Psalm 119:81-88 | כ Kaph (Kaf) Part 1

Let your life reflect the faith you have in God. Fear nothing and pray about everything. Be strong, trust God’s word, and trust the process.

― Germany Kent

Have you ever felt behind in your season? Like you’re not doing enough or you’re outside of God’s will as if you don’t even know it? Or maybe you’ve been busy and feel you’ve fallen outside or apart from His will?

In Psalm 119:81-88, the psalmist seems to be in a rut. But he gives us some clues about seeing God’s will in every season. The 11th Hebrew letter and its definition will help you understand these verses and what to do when you can’t see God’s will clearly.

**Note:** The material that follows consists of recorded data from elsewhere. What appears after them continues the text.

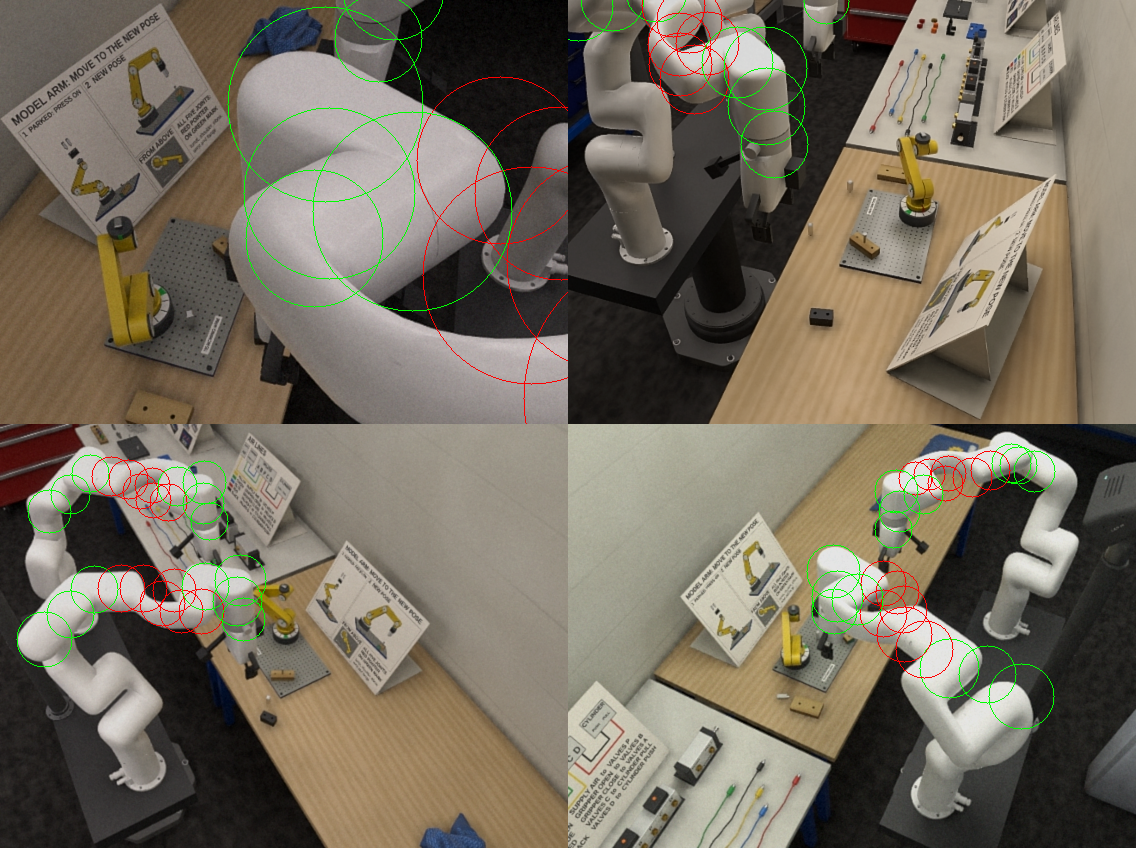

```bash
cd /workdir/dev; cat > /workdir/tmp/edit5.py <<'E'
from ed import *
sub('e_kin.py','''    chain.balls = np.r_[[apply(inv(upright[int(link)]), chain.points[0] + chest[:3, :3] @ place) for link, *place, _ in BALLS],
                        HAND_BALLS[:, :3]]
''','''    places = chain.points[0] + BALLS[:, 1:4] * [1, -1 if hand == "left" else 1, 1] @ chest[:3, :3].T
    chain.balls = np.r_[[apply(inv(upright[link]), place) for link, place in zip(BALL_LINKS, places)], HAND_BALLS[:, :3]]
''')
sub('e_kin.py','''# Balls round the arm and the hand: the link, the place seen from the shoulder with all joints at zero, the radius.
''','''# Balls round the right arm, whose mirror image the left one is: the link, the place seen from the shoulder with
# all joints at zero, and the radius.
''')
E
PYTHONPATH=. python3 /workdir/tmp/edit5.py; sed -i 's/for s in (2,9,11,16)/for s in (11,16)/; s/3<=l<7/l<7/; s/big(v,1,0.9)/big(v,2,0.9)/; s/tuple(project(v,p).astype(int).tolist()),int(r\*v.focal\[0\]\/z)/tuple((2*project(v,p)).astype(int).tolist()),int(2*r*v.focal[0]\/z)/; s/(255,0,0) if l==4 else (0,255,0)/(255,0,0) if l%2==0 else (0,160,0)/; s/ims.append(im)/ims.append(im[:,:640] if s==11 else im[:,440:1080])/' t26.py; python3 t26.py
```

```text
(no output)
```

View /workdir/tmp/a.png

In the next few minutes, I’ll reveal the definitions of Kaph, share the verses of this section, and 2 of the 4 principles we can draw from the verses. There is a lot to elaborate within each definition and its connection to the verses, so we will break it up into 2 parts. Stay tuned for part 2 and enjoy the rest of this post!

For more on this series, click here.

Definition of Kaph כ

If you cup your right hand and turn it upright, it looks like the letter Kaph from the side. Depending on which way you turn your hand, its form will help you remember the 4 definitions of Kaph.

The first definition comes from a root Hebrew word, kafah, and it means bent or bowing down. Bowing down displays submission and humility. The second meaning we will talk about is the literal meaning of the word: “palm” of a hand. Because of its form, it represents what it might contain or can hold.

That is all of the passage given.